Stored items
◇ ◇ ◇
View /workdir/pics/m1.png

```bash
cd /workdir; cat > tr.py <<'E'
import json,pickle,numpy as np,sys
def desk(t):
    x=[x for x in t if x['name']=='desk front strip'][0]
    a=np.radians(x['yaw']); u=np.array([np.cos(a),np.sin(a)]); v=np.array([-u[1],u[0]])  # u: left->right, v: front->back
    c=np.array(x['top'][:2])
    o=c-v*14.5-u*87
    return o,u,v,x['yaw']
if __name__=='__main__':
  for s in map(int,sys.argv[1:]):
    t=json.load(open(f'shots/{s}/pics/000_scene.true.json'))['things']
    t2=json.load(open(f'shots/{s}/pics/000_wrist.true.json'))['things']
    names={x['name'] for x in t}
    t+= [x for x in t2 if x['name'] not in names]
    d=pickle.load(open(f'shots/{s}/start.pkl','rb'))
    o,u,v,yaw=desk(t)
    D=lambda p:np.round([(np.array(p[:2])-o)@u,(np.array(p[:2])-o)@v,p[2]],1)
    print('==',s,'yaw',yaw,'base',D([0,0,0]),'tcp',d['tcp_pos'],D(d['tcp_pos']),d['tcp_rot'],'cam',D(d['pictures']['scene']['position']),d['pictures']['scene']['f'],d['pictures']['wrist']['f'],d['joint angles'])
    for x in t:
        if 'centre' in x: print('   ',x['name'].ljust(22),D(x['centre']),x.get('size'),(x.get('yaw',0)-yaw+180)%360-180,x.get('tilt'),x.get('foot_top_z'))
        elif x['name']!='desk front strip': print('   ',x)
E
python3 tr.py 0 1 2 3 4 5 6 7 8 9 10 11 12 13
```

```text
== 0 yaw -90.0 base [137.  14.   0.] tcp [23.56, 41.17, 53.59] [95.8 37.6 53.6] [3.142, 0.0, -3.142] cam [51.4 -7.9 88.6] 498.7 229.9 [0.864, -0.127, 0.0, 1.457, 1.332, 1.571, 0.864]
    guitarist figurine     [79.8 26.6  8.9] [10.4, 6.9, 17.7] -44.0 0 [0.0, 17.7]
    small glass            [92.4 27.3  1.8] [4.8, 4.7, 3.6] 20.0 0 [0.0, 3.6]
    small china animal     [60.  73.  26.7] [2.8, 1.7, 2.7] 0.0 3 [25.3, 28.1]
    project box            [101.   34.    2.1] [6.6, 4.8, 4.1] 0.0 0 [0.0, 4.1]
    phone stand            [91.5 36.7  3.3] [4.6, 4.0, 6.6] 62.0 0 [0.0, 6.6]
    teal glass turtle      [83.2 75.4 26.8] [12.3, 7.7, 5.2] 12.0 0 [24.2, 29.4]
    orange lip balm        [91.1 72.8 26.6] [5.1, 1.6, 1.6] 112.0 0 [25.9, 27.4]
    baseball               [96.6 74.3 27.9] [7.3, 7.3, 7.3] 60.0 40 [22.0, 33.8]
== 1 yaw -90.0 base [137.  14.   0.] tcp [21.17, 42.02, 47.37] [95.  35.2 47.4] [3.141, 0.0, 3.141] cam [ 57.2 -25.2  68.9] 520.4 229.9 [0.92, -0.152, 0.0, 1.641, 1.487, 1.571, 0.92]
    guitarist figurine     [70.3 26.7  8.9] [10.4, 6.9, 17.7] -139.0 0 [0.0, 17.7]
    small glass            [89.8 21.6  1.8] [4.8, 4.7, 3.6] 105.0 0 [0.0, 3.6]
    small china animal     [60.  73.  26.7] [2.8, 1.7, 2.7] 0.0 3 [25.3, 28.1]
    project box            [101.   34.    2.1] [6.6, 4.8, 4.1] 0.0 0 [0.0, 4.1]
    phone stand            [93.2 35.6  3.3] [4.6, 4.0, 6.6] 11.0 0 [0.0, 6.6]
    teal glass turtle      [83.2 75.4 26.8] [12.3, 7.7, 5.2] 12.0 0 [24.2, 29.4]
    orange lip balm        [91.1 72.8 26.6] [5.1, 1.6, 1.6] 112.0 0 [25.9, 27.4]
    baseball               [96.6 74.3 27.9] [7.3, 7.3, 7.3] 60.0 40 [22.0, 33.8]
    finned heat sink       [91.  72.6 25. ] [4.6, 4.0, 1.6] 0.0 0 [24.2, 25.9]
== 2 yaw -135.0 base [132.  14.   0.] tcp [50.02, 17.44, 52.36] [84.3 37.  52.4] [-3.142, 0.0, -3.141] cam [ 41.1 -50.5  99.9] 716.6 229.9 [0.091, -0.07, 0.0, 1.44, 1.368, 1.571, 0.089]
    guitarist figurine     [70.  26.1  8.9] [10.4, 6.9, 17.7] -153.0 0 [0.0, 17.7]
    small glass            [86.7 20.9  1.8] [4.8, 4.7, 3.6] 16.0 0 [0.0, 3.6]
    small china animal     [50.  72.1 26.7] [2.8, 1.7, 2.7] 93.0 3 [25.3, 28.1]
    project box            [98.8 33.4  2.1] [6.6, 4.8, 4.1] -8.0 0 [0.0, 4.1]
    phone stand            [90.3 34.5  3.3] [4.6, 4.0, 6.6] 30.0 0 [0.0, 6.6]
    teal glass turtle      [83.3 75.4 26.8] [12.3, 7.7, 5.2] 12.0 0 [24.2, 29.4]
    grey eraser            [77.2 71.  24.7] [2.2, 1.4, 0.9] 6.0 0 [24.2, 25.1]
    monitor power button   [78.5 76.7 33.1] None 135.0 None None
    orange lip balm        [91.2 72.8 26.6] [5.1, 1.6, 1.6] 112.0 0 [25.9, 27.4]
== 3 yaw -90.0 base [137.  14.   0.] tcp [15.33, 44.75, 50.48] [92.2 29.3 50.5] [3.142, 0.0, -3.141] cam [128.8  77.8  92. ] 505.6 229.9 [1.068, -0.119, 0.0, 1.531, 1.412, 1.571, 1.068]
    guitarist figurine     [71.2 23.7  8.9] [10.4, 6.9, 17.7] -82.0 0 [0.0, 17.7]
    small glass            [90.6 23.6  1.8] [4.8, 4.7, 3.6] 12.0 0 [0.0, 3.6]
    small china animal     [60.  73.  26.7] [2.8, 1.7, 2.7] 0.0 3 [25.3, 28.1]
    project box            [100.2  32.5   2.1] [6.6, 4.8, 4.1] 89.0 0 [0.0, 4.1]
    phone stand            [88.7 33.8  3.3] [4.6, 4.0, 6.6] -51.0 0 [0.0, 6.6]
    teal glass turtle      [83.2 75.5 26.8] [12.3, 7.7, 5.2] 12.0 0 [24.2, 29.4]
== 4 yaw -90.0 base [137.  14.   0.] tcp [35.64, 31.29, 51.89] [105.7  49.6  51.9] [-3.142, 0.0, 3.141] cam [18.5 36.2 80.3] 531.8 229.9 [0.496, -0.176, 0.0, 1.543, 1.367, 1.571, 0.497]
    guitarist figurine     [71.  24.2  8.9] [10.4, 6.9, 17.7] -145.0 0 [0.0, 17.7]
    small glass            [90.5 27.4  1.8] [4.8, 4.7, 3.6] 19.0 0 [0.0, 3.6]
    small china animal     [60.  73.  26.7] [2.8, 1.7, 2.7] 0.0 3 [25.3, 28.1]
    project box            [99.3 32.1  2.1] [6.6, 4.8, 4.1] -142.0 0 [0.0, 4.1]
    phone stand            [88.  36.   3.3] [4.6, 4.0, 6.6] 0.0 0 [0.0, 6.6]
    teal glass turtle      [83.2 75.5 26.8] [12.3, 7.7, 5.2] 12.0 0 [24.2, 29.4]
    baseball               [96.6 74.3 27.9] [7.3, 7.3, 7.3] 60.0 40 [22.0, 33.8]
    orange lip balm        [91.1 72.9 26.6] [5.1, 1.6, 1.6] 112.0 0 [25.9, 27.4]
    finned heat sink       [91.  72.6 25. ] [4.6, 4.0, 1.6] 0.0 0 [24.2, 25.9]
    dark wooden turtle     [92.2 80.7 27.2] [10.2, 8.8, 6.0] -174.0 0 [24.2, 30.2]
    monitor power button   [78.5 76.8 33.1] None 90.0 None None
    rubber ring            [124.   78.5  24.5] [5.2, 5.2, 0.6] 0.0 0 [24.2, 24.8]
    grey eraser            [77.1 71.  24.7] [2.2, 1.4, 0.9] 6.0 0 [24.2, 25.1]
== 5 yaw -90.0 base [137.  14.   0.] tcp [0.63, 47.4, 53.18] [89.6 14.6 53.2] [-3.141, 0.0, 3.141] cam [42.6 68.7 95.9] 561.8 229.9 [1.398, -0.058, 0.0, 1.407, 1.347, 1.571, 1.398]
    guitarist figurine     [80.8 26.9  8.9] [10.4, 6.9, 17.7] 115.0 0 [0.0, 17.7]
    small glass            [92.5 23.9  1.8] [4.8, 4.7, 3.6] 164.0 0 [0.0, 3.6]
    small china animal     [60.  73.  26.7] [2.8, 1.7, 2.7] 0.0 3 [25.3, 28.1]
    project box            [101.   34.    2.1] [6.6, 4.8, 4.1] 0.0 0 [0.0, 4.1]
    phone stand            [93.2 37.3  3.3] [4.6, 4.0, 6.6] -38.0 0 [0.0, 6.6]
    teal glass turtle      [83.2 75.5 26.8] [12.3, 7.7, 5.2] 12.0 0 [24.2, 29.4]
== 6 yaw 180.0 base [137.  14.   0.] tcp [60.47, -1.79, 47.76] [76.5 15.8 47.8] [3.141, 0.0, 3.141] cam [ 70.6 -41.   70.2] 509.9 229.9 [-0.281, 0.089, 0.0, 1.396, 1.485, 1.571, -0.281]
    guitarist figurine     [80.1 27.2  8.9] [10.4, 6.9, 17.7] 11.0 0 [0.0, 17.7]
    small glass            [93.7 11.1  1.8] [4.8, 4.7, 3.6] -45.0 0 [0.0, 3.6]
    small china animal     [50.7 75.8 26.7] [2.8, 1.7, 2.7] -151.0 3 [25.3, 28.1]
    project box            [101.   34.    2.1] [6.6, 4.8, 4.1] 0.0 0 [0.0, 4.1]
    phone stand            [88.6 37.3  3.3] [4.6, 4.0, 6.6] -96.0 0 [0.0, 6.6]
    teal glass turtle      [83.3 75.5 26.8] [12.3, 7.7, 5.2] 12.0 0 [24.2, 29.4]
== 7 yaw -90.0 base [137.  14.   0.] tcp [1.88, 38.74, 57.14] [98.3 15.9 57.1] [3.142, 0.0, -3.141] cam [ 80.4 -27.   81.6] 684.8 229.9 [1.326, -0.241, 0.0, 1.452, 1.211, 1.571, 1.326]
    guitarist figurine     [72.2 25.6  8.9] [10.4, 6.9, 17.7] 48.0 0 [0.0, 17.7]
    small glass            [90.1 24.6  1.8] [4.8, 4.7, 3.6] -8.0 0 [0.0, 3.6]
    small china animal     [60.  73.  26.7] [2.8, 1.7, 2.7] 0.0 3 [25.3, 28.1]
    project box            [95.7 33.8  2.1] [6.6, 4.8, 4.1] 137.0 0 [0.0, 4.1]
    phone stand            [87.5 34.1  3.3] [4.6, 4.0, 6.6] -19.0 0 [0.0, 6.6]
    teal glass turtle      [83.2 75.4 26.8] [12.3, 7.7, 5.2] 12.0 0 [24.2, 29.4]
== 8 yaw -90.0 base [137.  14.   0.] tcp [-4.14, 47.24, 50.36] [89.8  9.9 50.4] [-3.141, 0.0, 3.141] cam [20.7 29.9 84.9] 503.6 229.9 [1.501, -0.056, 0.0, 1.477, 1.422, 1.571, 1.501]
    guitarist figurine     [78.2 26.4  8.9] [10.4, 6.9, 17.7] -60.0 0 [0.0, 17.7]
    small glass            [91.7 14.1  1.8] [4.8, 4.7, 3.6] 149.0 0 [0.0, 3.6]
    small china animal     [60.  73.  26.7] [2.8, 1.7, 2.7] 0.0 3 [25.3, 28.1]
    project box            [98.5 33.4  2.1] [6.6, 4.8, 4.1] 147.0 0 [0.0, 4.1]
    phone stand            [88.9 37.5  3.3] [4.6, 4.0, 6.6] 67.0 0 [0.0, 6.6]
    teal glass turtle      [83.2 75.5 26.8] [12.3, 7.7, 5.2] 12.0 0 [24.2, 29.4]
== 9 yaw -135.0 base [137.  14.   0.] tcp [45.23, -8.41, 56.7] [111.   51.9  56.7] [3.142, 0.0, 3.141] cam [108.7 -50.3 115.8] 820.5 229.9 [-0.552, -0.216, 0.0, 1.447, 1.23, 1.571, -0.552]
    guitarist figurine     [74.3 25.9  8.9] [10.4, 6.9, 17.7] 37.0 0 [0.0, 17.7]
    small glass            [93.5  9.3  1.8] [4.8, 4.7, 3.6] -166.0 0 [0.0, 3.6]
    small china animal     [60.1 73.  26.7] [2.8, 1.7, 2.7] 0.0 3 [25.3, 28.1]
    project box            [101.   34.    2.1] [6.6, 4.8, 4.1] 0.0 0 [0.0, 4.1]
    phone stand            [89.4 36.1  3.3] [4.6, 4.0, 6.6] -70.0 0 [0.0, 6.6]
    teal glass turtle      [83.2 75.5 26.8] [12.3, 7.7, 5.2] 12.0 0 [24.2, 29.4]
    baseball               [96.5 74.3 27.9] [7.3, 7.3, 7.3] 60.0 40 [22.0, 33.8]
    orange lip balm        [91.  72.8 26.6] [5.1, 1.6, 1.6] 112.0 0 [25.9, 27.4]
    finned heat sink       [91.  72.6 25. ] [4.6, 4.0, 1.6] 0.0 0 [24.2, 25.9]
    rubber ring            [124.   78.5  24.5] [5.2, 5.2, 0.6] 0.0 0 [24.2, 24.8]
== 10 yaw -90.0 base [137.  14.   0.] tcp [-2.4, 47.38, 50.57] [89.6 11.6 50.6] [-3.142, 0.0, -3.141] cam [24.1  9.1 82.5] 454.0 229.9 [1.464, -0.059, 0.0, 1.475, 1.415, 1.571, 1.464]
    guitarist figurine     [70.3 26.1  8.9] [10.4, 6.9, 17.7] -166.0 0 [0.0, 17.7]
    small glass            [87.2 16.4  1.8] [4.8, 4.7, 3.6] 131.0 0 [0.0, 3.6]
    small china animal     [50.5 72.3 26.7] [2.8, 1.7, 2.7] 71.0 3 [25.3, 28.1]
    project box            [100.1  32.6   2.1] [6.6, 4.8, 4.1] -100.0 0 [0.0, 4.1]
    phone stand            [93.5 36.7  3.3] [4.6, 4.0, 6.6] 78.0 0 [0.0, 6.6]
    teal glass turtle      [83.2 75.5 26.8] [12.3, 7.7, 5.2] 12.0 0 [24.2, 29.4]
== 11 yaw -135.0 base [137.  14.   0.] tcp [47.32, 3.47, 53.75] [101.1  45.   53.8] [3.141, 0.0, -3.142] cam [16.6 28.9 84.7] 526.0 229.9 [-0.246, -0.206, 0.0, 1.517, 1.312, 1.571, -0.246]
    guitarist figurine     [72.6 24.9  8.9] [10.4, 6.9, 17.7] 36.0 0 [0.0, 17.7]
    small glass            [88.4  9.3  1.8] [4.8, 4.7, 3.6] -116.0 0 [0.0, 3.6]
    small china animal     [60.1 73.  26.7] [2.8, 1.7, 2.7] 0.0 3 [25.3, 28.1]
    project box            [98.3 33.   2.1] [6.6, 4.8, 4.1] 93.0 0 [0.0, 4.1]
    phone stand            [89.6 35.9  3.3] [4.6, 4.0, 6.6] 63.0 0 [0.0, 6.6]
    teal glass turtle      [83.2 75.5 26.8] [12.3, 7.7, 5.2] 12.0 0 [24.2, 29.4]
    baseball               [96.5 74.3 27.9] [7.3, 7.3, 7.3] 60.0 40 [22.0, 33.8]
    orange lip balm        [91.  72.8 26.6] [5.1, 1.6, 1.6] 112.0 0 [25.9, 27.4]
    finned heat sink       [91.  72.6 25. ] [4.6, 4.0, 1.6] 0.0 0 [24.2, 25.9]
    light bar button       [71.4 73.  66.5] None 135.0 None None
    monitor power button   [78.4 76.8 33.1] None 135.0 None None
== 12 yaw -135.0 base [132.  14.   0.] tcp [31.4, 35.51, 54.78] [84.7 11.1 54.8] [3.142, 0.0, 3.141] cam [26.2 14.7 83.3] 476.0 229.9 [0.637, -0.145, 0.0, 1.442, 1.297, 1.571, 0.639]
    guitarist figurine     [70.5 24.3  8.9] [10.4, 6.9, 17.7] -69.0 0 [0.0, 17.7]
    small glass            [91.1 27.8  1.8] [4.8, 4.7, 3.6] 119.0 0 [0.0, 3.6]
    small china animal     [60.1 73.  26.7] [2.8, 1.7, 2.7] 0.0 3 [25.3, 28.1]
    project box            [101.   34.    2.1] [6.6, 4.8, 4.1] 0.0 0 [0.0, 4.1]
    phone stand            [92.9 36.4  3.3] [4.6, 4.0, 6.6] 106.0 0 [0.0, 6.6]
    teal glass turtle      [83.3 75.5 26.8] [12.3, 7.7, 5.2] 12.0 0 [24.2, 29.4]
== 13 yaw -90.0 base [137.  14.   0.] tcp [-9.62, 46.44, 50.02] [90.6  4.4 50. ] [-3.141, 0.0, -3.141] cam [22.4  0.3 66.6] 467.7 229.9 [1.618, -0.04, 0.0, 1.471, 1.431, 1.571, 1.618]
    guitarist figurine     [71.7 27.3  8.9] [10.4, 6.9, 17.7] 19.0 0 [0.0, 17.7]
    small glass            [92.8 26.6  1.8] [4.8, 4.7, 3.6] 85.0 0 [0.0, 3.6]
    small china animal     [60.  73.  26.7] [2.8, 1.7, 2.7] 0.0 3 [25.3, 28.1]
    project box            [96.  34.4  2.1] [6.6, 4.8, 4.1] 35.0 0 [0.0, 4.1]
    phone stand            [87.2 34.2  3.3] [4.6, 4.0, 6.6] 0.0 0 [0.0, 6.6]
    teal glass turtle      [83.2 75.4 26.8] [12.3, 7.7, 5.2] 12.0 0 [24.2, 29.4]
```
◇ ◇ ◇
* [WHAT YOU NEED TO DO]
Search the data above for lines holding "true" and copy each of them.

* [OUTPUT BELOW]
    t=json.load(open(f'shots/{s}/pics/000_scene.true.json'))['things']
    t2=json.load(open(f'shots/{s}/pics/000_wrist.true.json'))['things']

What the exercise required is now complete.